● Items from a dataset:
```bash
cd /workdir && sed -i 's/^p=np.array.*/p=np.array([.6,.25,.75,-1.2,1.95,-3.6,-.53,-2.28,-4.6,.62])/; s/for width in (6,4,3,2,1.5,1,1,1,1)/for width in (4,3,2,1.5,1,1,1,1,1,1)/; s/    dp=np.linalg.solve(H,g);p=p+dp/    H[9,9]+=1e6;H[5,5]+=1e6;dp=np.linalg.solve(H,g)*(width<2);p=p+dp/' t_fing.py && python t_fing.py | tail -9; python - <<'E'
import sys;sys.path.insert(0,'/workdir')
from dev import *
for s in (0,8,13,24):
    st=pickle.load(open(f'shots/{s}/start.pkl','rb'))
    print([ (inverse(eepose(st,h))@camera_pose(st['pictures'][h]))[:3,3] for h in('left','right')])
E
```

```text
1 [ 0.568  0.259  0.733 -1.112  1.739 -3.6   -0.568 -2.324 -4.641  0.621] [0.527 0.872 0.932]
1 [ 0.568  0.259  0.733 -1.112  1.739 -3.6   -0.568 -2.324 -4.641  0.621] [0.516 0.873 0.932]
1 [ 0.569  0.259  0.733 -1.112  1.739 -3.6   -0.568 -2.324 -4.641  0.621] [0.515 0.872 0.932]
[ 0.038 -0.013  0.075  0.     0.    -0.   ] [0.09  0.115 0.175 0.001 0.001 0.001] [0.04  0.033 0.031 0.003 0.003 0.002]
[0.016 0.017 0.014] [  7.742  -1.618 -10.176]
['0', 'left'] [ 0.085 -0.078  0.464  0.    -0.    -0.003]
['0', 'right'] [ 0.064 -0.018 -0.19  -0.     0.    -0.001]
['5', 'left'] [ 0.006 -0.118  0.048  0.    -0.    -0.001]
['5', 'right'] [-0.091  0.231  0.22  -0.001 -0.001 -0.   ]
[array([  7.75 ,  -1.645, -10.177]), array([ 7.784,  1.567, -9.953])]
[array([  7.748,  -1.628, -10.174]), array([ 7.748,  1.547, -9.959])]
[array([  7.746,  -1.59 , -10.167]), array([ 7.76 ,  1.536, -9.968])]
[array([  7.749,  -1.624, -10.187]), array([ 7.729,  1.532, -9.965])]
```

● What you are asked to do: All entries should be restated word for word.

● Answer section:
```bash
cd /workdir && sed -i 's/^p=np.array.*/p=np.array([.6,.25,.75,-1.2,1.95,-3.6,-.53,-2.28,-4.6,.62])/; s/for width in (6,4,3,2,1.5,1,1,1,1)/for width in (4,3,2,1.5,1,1,1,1,1,1)/; s/    dp=np.linalg.solve(H,g);p=p+dp/    H[9,9]+=1e6;H[5,5]+=1e6;dp=np.linalg.solve(H,g)*(width<2);p=p+dp/' t_fing.py && python t_fing.py | tail -9; python - <<'E'
import sys;sys.path.insert(0,'/workdir')
from dev import *
for s in (0,8,13,24):
    st=pickle.load(open(f'shots/{s}/start.pkl','rb'))
    print([ (inverse(eepose(st,h))@camera_pose(st['pictures'][h]))[:3,3] for h in('left','right')])
E
```

```text
1 [ 0.568  0.259  0.733 -1.112  1.739 -3.6   -0.568 -2.324 -4.641  0.621] [0.527 0.872 0.932]
1 [ 0.568  0.259  0.733 -1.112  1.739 -3.6   -0.568 -2.324 -4.641  0.621] [0.516 0.873 0.932]
1 [ 0.569  0.259  0.733 -1.112  1.739 -3.6   -0.568 -2.324 -4.641  0.621] [0.515 0.872 0.932]
[ 0.038 -0.013  0.075  0.     0.    -0.   ] [0.09  0.115 0.175 0.001 0.001 0.001] [0.04  0.033 0.031 0.003 0.003 0.002]
[0.016 0.017 0.014] [  7.742  -1.618 -10.176]
['0', 'left'] [ 0.085 -0.078  0.464  0.    -0.    -0.003]
['0', 'right'] [ 0.064 -0.018 -0.19  -0.     0.    -0.001]
['5', 'left'] [ 0.006 -0.118  0.048  0.    -0.    -0.001]
['5', 'right'] [-0.091  0.231  0.22  -0.001 -0.001 -0.   ]
[array([  7.75 ,  -1.645, -10.177]), array([ 7.784,  1.567, -9.953])]
[array([  7.748,  -1.628, -10.174]), array([ 7.748,  1.547, -9.959])]
[array([  7.746,  -1.59 , -10.167]), array([ 7.76 ,  1.536, -9.968])]
[array([  7.749,  -1.624, -10.187]), array([ 7.729,  1.532, -9.965])]
```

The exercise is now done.